Yesterday, Brad went to work and I took the Grandmas and the girls to the American Girl store and out to lunch. It was fun. We left Grandpa Chet at the house because he had not been feeling well. We all thought he looked terrible, but he kept saying he was fine and refusing to let us do anything. When we got back, he was worse, pale and having difficulty breathing. MIL took him to an urgent care center while I took the girls to get their pictures professionally taken as a late mother's day gift for the all the grandmothers. While we were there, MIL called to say they were taking Grandpa Chet to the ER by ambulance. His lungs are full of fluid and late last night they diagnosed him with congestive heart failure. MIL and the grandparents were supposed to leave this morning, but will not be going anywhere for a few more days. When they do release Grandpa Chet he will go home with an oxygen tank and possibly orders to fly home instead of driving.

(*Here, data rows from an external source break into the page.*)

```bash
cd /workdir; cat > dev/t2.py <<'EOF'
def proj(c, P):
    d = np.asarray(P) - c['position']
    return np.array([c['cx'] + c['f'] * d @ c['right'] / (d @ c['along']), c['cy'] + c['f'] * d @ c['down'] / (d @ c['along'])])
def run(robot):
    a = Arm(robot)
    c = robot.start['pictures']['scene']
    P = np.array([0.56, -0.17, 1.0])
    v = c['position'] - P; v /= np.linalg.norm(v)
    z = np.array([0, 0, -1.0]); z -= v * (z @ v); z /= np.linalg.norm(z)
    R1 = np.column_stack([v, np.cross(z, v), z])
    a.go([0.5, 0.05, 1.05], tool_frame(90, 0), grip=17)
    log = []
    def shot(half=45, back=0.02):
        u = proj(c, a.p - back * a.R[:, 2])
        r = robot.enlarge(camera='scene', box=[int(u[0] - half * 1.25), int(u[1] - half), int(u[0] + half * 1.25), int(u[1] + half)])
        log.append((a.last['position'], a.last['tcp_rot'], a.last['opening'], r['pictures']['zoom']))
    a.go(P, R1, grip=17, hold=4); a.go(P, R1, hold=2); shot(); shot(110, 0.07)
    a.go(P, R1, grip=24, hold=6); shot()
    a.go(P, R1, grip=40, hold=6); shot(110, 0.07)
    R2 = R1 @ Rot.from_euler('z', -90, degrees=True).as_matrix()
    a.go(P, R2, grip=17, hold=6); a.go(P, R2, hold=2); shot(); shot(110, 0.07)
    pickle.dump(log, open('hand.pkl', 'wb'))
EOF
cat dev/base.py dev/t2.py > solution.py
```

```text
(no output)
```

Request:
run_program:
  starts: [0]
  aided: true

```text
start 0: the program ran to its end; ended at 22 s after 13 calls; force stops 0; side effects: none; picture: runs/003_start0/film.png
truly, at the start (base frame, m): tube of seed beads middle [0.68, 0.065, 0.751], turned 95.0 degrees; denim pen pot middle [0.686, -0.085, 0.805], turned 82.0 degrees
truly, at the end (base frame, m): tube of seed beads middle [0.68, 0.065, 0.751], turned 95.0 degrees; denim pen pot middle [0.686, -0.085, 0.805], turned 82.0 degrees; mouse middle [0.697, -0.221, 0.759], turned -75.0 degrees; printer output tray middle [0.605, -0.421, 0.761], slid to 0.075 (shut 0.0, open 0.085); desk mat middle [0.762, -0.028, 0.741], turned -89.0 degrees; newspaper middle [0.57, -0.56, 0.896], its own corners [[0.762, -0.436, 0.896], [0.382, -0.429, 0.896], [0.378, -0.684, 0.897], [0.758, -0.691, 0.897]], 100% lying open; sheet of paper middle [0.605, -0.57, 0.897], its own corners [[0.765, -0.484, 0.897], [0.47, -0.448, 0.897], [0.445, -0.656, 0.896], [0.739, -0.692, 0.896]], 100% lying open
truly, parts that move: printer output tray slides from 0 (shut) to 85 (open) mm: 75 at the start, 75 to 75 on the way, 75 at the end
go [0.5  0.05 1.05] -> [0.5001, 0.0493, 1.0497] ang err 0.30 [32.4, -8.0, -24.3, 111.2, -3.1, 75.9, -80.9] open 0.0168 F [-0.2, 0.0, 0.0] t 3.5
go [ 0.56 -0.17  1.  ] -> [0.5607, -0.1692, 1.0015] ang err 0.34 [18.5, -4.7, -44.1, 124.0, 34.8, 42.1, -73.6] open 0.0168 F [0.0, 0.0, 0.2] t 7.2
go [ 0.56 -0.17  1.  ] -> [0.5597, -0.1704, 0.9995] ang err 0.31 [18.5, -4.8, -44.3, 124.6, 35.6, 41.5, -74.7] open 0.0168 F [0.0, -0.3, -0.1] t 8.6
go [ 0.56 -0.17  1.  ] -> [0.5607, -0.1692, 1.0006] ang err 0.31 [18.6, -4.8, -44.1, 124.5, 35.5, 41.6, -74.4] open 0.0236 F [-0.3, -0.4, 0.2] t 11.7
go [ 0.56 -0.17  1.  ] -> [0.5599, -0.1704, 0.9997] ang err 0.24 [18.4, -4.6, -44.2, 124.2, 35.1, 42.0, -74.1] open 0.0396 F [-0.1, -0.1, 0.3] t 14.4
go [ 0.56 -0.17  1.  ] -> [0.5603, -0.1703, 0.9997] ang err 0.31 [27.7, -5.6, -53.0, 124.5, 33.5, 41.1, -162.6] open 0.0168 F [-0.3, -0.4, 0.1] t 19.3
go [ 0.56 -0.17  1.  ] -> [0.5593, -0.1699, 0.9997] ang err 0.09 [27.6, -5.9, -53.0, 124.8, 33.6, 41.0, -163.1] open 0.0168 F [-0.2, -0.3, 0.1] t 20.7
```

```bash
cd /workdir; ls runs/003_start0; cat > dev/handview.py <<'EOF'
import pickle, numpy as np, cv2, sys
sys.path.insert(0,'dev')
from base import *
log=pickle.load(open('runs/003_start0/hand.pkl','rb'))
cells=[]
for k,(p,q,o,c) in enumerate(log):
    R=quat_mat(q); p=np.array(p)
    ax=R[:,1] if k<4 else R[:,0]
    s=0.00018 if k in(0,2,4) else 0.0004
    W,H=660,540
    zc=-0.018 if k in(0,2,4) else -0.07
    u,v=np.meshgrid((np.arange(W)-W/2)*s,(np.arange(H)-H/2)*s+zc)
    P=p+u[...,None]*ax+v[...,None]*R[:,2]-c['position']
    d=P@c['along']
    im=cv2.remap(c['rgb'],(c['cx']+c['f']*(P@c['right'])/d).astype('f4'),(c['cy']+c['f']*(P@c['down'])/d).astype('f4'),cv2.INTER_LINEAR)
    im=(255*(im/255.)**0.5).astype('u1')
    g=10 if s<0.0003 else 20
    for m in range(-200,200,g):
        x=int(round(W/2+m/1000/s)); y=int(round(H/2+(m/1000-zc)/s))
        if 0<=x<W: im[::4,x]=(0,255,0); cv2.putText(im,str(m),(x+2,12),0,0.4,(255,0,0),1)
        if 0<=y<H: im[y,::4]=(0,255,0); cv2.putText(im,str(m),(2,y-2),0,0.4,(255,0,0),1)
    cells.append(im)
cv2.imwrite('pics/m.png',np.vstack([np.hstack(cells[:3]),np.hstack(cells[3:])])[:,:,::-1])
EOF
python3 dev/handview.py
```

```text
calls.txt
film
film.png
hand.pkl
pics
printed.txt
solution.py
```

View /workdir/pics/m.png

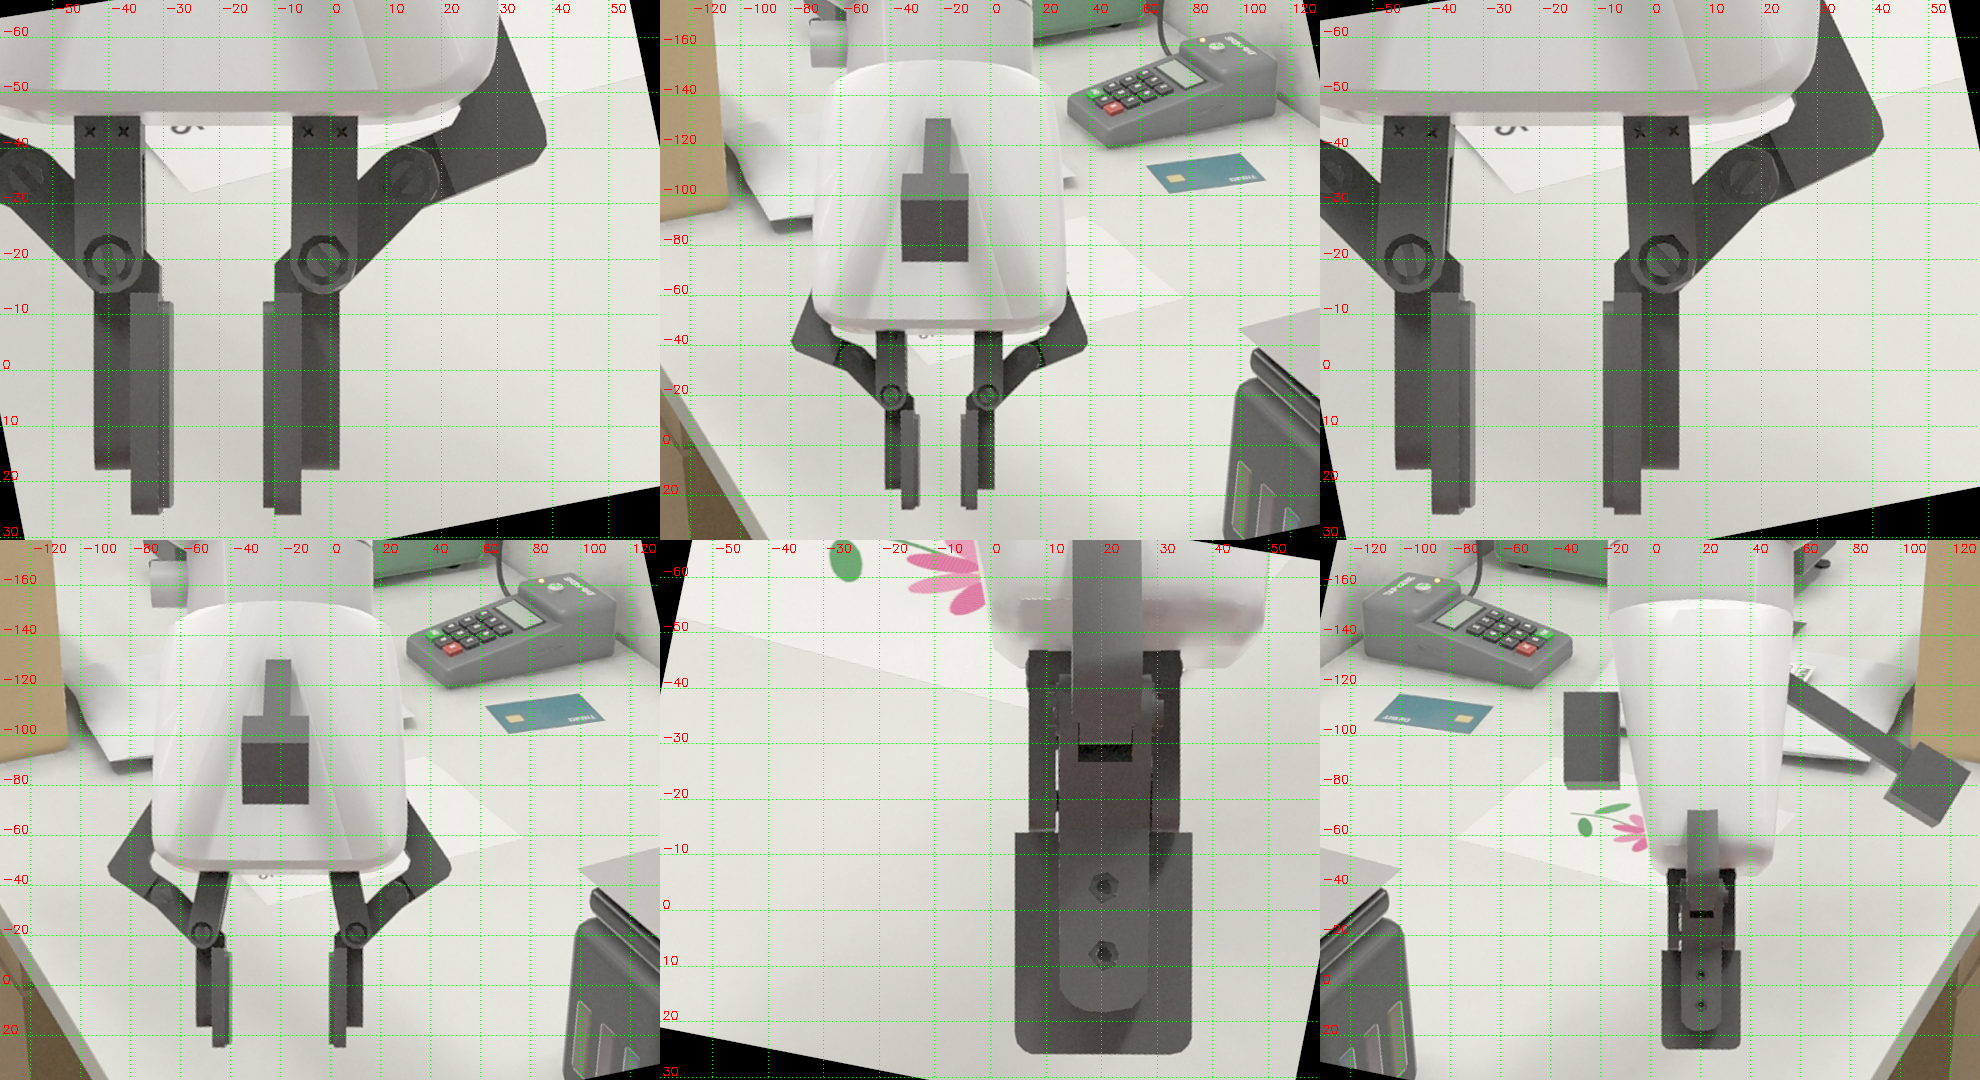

This is hard on so many levels. I am closer to Brad's grandparents, MIL's parents, than any of my own grandparents. This is sad to me, but it is true. Grandpa Chet's prognosis is not good and it really upsets me to think of losing him. I've been hanging out with them since I was in high school, going to their house for Christmas Eve celebrations, Luci LOVES her great-grandparents. I don't know. It is going to be SO HARD for the girls as they start losing all these great-grandparents. And Brad...he is closer to his grandparents than anyone I have ever met. It will be devastating for him to lose them. Ugh. Life is so hard. Death is so hard. I'm reading a book called The End of Suffering: Finding Purpose in Pain by Scott Cairns right now and it is so timely. Thinking about my marriage, my childrens' lives, death...it all fits together somehow, I can feel that in my bones. I just haven't found the fit and peace I'm looking for yet. Lord, have mercy.
Today, the girls and I are doing school, laundry, dishes and generally being normal. MIL and Grandma are at the hospital. The girls have piano lessons this evening and then I get to go to Mother's Night Out with the homeschool ladies. Unreasonably excited about that. I cannot WAIT. It will be so nice to spend some grownup, fun time away. I've really been needing a break.